Modeling the relative dynamics of DNA-coated colloids

TL;DR

This paper develops a theoretical model for DNA-coated colloid dynamics, revealing DNA-induced friction can surpass hydrodynamic friction and depends on motion type, influencing assembly and metastable states.

Contribution

The paper introduces a novel theoretical framework for DNA-coated colloid dynamics, quantifying DNA-induced friction and its dependence on motion and physical properties.

Findings

DNA-induced friction can be 100 times larger than hydrodynamic friction.

Friction varies significantly between rolling and sliding motions.

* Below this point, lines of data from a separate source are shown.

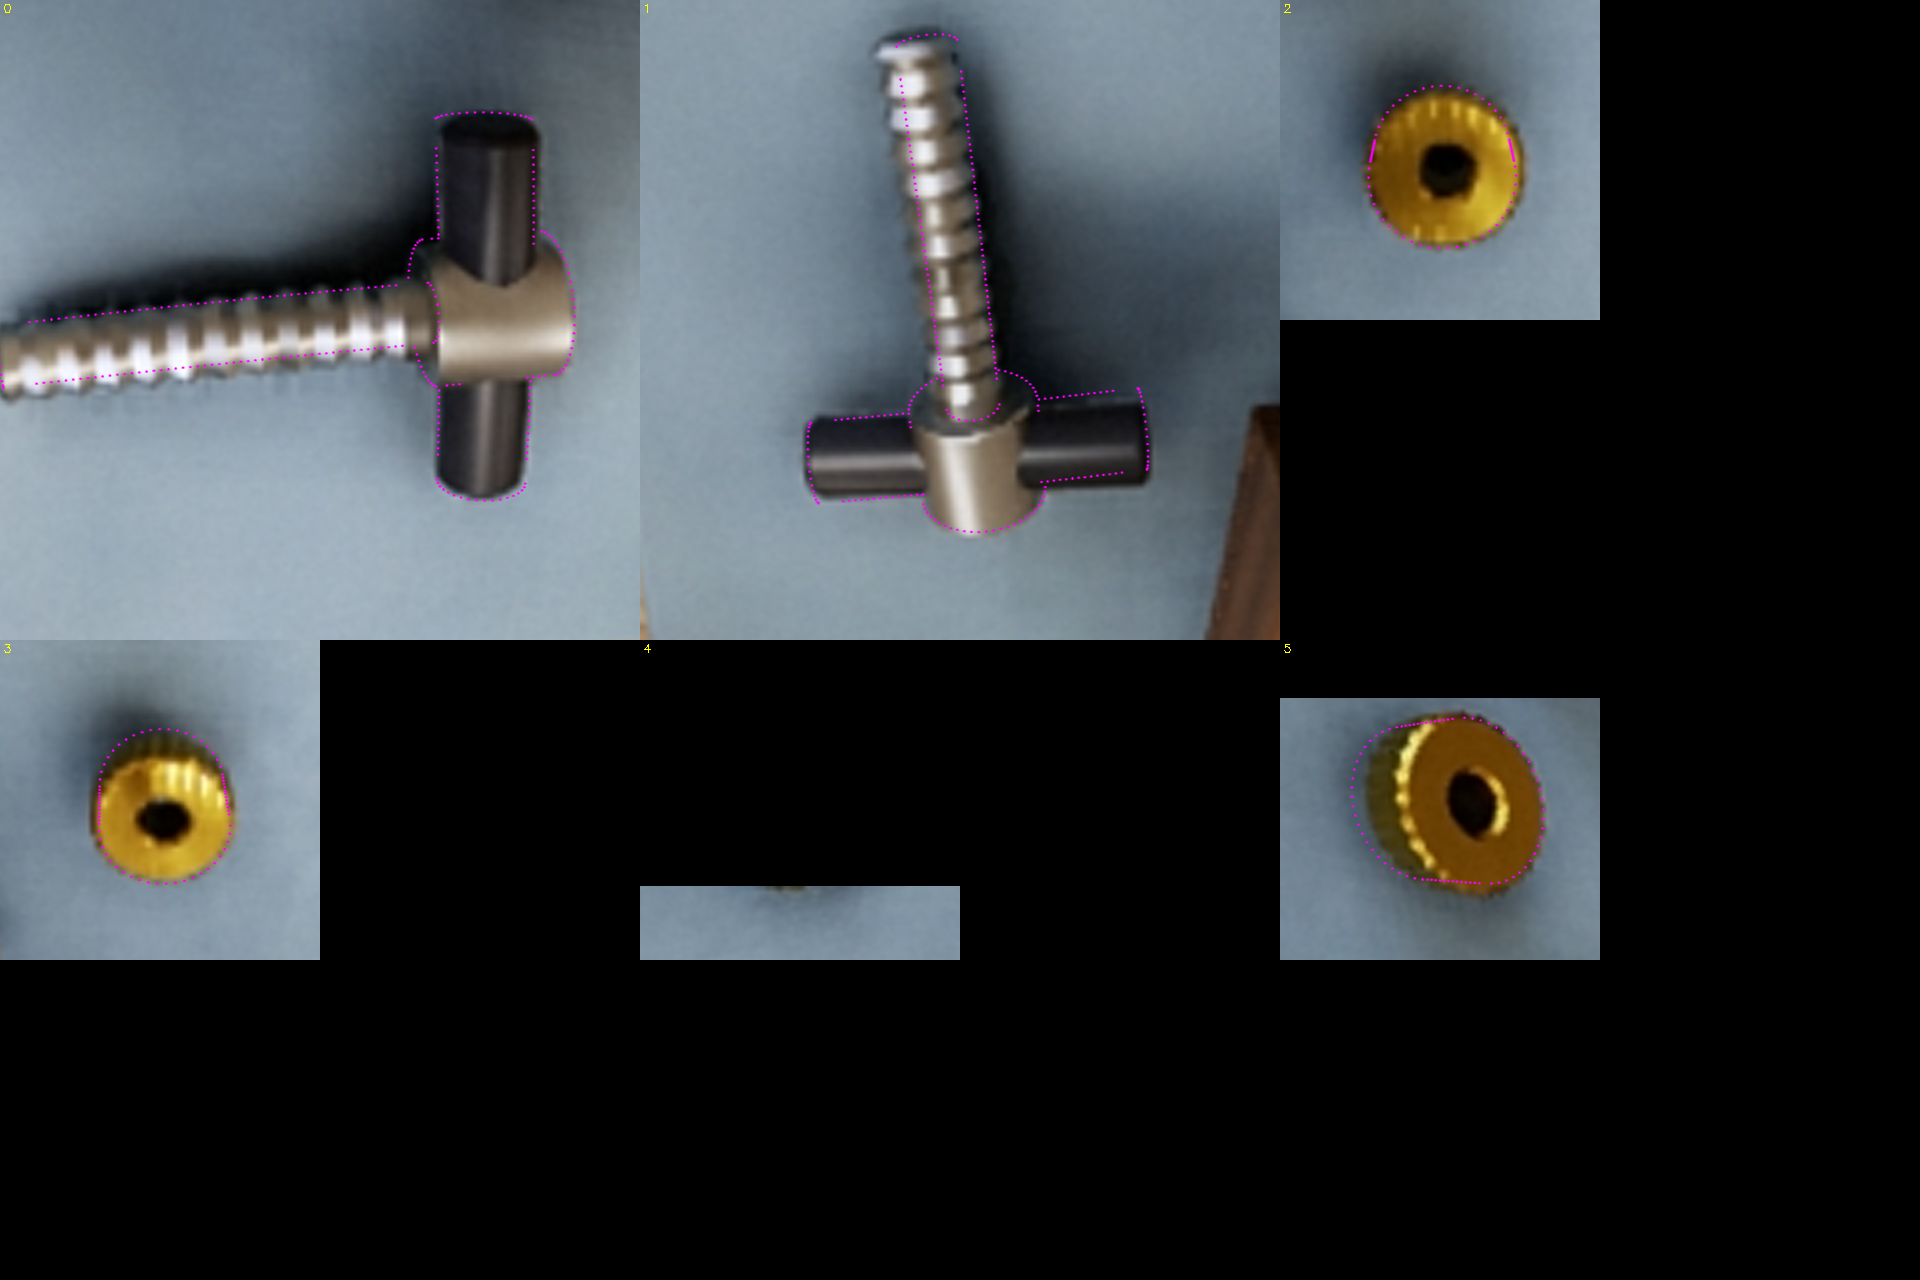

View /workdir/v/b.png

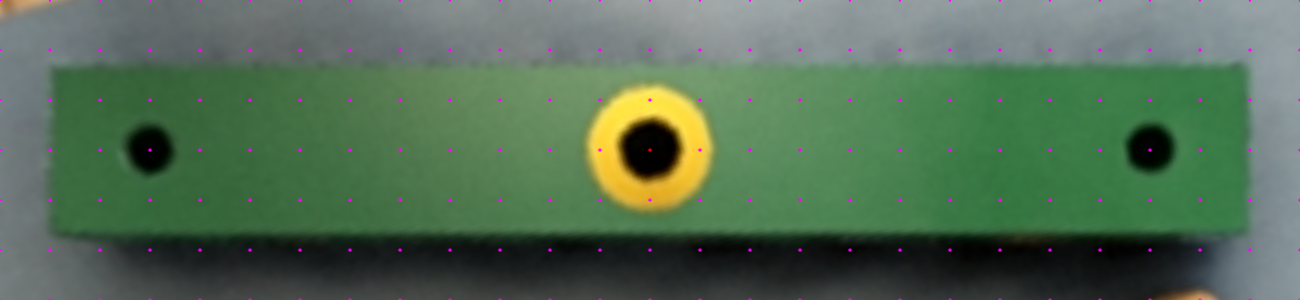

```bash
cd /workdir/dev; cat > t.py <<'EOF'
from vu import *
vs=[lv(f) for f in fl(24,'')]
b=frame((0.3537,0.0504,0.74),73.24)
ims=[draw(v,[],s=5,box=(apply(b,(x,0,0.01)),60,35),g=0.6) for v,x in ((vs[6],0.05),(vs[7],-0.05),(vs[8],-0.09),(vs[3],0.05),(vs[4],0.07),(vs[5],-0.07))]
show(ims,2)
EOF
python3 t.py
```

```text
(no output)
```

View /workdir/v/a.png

DNA stiffness and length influence the frictional behavior of colloids.

Abstract

We construct a theoretical model for the dynamics of a microscale colloidal particle, modeled as an interval, moving horizontally on a DNA-coated surface, modelled as a line coated with springs that can stick to the interval. Averaging over the fast DNA dynamics leads to an evolution equation for the particle in isolation, which contains both friction and diffusion. The DNA-induced friction coefficient depends on the physical properties of the DNA, and substituting parameter values typical of a 1$\mu$m colloid coated densely with weakly interacting DNA gives a coefficient about 100 times larger than the corresponding coefficient of hydrodynamic friction. We use a mean-field extension of the model to higher dimensions to estimate the friction tensor for a disc rotating and translating horizontally along a line. When the DNA strands are very stiff and short, the friction coefficient for the disc rolling approaches zero while the friction for the disc sliding remains large. Together, these results could have significant implications for the dynamics of DNA-coated colloids or other ligand-receptor systems, implying that DNA-induced friction between colloids can be stronger than hydrodynamic friction and should be incorporated into simulations, and that it depends nontrivially on the type of relative motion, possibly causing the particles to assemble into out-of-equilibrium metastable states governed by the pathways with the least friction.